The Latin American Research Review, published by the University of Texas at Austin, recently praised The Little Capoeira Book, by Nestor Capoeira, and Capoeira: The Jogo de Angola from Luanda to Cyberspace, by Gerard Taylor.

Here’s an excerpt from the review (not available on-line):
“The first work to consider, if only out of respect for the author, is the revised edition of Nestor Capoeira’s The Little Capoeira Book. As might be guessed from the name, he is a mestre, or master, and has made a lifelong commitment to the art. While a number of mestres have written on capoeira, only Nestor and Bira Almeida, or Mestre Accordeon, have published in English. Nestor, who has formal academic credentials, takes a more grounded approach to his topic than the spiritually minded Almeida, though his longer book Capoeira, Roots of the Dance Fight Game, does include a startling range of associations. The first edition of The Little Capoeira Book was a lucid, brief text for people interested in learning capoeira and a bit of the relevant history. The revised edition keeps close to the original. It begins with a survey of capoeira’s history from its appearance in Brazil to the 1990s and considers the central debate about whether the art was developed in Africa or Brazil, though Nestor does not offer a decided opinion. The following chapters, “O Jogo (The Game)” and “The Music,” describe the art and explore its meaning. Nestor discusses the inadequacy of “dance” or “fight” to describe capoeira and outlines the game’s multiple levels. Reflecting on capoeira’s world role he concludes:
Capoeira can be a tool in the First World, a tool against the forces that tend to turn people into robots that do not think, do not wish, do not have any fantasies, ideals, imagination, or creativity; a tool against a civilization that increasingly says one simply has to work and then go home and sit in front of a TV with a can of beer in hand, like a pig being fattened for the slaughter.
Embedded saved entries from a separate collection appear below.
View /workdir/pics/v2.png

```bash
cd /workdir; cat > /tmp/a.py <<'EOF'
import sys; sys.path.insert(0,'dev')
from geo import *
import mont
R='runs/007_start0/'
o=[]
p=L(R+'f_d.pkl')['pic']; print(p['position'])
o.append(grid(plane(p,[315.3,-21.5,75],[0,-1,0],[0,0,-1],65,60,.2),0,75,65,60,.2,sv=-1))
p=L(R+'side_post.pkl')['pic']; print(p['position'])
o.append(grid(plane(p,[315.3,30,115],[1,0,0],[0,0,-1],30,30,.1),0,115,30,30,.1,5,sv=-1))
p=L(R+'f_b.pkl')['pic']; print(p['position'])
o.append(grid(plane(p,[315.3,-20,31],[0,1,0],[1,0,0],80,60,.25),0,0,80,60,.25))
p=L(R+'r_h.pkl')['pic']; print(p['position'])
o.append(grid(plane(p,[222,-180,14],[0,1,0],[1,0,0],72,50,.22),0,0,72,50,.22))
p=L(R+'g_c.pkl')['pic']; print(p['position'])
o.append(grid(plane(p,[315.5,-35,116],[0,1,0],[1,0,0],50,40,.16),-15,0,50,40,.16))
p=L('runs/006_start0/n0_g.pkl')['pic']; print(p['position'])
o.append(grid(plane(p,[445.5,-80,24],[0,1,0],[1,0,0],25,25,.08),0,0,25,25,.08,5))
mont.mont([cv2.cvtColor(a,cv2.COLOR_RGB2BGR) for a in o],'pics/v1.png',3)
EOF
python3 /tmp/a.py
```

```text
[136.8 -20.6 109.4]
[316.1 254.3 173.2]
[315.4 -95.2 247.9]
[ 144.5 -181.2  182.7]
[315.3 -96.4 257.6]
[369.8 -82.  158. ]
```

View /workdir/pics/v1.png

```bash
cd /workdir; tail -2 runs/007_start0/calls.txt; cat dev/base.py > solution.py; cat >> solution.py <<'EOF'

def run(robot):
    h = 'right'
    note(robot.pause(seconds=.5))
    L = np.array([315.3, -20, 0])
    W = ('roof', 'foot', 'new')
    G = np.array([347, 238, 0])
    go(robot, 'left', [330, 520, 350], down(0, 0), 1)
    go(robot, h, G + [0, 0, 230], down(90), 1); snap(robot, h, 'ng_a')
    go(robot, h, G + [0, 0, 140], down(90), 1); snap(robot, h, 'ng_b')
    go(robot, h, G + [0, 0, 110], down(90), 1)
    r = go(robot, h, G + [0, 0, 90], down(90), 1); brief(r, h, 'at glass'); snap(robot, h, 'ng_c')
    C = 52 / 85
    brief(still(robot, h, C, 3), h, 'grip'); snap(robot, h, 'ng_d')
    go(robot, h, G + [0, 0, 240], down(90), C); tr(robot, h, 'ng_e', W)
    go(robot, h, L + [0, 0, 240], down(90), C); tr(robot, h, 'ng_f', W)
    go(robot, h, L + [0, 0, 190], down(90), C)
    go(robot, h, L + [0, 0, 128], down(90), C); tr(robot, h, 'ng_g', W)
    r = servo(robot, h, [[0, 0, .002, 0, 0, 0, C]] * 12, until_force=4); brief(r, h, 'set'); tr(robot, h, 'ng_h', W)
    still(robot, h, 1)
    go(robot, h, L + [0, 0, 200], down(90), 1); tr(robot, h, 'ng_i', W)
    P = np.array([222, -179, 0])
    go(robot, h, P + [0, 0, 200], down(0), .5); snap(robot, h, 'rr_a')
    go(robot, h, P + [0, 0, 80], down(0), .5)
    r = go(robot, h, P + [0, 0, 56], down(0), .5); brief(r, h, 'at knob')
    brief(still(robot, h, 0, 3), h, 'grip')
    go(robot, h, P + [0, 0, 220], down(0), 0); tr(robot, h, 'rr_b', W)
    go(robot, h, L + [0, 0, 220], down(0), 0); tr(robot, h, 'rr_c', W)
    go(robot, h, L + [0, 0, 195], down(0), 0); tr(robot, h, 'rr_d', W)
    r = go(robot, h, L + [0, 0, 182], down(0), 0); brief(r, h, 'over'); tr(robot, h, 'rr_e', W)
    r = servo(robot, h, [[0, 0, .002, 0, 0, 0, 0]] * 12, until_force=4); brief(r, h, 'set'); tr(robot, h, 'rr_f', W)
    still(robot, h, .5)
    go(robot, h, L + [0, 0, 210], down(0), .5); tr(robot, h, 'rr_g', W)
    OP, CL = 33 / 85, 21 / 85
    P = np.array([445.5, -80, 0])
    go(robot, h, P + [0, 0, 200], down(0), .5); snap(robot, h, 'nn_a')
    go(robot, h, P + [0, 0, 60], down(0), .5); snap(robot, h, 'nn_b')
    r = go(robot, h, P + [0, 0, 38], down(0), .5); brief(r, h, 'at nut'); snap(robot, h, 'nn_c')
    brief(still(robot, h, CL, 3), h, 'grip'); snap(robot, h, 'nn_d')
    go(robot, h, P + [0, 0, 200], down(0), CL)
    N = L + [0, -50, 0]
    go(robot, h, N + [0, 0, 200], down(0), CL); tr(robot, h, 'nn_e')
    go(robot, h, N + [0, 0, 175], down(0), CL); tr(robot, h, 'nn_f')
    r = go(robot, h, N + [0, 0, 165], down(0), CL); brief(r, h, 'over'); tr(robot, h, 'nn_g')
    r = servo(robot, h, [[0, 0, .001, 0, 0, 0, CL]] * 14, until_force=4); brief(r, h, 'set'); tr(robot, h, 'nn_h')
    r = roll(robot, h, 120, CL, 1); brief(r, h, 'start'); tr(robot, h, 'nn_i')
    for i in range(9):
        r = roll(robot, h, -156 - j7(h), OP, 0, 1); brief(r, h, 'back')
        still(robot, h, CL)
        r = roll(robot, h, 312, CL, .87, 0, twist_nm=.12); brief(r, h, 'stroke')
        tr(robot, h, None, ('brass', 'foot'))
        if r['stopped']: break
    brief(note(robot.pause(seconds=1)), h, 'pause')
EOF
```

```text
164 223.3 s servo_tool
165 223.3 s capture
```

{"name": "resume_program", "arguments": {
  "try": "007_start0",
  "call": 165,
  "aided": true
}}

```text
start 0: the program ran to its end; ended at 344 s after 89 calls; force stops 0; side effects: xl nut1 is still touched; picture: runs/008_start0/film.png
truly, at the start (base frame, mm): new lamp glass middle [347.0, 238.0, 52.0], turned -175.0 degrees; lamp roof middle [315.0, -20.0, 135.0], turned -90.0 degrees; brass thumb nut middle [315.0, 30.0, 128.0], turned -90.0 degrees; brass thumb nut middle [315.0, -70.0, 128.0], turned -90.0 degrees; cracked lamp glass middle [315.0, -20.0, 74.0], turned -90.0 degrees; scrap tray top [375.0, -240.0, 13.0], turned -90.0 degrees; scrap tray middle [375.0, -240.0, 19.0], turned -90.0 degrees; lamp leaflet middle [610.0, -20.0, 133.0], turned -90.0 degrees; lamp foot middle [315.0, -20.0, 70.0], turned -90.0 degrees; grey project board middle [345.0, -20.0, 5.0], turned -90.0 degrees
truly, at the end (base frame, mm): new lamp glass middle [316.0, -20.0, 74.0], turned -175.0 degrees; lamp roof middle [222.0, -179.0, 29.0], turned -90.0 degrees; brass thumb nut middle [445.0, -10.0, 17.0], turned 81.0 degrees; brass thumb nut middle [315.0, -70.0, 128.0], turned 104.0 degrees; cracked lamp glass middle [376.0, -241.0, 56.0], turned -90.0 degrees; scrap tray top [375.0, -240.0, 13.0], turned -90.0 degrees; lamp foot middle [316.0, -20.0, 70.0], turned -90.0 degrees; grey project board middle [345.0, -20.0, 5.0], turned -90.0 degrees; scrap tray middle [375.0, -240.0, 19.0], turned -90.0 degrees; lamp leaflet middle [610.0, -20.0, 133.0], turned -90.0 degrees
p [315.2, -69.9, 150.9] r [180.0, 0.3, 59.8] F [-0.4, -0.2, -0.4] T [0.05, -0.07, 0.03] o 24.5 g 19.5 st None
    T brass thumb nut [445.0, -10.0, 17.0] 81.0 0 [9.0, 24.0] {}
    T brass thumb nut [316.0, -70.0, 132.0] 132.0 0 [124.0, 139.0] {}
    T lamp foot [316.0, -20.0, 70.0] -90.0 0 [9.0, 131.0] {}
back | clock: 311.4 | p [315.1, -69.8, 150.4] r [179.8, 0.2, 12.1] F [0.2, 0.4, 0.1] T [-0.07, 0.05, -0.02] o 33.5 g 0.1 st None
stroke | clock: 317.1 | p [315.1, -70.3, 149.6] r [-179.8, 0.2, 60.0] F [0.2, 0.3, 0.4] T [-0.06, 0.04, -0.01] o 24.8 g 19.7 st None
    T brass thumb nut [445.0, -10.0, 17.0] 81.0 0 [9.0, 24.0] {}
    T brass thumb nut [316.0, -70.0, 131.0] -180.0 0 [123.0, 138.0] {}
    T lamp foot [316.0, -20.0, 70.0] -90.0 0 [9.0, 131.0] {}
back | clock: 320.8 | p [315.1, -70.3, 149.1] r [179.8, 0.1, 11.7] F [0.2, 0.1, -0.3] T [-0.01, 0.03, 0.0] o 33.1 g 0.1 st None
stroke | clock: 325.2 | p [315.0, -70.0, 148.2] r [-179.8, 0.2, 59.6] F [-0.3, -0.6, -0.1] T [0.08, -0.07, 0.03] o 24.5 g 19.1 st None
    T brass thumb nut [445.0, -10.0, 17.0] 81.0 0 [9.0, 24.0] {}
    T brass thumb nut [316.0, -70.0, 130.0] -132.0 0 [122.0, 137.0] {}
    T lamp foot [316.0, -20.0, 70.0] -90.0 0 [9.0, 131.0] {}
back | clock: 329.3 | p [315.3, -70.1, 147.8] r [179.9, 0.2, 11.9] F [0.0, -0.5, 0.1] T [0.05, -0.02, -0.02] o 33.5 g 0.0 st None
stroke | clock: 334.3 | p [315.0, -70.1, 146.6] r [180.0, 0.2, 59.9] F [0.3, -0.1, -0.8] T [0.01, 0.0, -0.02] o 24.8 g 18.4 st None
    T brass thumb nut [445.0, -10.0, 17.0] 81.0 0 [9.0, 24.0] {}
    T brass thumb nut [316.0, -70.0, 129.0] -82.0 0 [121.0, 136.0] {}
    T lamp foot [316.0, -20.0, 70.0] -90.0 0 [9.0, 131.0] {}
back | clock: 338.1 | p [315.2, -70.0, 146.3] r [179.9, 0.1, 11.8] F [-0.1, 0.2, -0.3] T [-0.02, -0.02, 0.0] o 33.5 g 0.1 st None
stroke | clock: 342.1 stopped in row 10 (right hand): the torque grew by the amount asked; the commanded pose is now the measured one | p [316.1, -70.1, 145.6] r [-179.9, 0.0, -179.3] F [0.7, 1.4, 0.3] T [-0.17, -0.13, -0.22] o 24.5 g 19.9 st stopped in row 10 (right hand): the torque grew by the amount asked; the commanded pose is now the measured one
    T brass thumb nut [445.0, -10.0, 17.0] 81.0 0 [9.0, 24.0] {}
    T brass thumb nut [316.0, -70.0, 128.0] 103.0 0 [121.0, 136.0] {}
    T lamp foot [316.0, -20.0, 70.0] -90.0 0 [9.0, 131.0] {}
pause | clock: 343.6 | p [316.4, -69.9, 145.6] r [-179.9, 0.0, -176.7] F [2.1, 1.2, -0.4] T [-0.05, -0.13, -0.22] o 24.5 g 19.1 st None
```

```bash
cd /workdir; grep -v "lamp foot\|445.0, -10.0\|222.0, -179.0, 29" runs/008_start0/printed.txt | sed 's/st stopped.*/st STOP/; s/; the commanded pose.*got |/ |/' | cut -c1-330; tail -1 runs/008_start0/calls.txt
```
:: More books by mestres Gerard Taylor and Nestor Capoeira can be found in our Blue Snake Books Capoeira store.
December 29, 2007 at 4:14 pm |
[...] What I have questions about is the idea that capoeira not only has the potential to touch given people in the world, it can also change the world, through its mere existence and movement. Nestor Capoeira writes: Capoeira can be a tool in the First World, a tool against the forces that tend to turn people into robots that do not think, do not wish, do not have any fantasies, ideals, imagination, or creativity; a tool against a civilization that increasingly says one simply has to work and then go home and sit in front of a TV with a can of beer in hand, like a pig being fattened for the slaughter. (Source here) [...]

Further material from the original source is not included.